Elmore was recruited to work on the Manhattan Project at Los Alamos in 1943. He played a major role in developing electronic circuits to handle the fast-pulse signals needed in the development of the atomic bomb. He also developed the electronics used to measure the strength of the first atomic test at Trinity test in New Mexico. At Trinity on July 16, 1945, Elmore observed the blast from the closest position of any observer, laying on a rubber mat beside J. Robert Oppenheimer behind a temporary wall of lead bricks and holding a piece of welding glass in front of his eyes. War era letters Barbara Page wrote to her mother and other family members detail the daily life of Elmore and his family while living in Los Alamos with the other Manhattan Project scientists, such as Enrico Fermi.

In 1946, Elmore and Matthew Sands wrote Electronics: Experimental Techniques, which was published in 1949 by McGraw-Hill as part of the National Nuclear Energy Series. This book covered pre-transistor electronics including advances developed by the United States' war-time Atomic Energy Program, and became a standard reference for post-war instrumentation, influencing a generation of science and engineering students in the 1950s.

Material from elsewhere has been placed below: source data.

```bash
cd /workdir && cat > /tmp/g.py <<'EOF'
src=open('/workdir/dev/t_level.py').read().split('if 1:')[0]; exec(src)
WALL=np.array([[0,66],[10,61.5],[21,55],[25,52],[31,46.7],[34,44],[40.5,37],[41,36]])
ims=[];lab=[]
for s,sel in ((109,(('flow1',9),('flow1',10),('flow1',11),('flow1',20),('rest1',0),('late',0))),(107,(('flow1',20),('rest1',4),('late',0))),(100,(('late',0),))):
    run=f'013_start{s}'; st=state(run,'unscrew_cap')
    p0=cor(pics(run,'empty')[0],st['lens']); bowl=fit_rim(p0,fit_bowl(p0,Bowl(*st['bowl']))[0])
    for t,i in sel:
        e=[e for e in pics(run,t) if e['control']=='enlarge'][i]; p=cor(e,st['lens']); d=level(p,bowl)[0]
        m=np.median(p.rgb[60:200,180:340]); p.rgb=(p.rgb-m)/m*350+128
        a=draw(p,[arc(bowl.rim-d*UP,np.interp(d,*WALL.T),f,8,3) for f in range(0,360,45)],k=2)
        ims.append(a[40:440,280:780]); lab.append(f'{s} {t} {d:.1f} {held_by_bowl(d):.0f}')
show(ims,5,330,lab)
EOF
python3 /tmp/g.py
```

In 1957, Elmore returned to Los Alamos to work with the controlled fusion group. He was a delegate to the second Atoms for Peace Conference in Geneva.

==Swarthmore College==

In 1938, Elmore joined Swarthmore's physics faculty, retiring in 1974. He served as department chair from 1948 to 1968. Despite his clear potential for advancing theoretical and experimental physics, at Swarthmore, Elmore was known for developing (and publishing) laboratory experiments that effectively taught students the fundamentals of physics. Elmore and Heald co-wrote the 1969 textbook Physics of Waves. In 1965, Elmore received a Distinguished Service Citation from the American Association of Physics Teachers and was elected a fellow of the American Physical Society.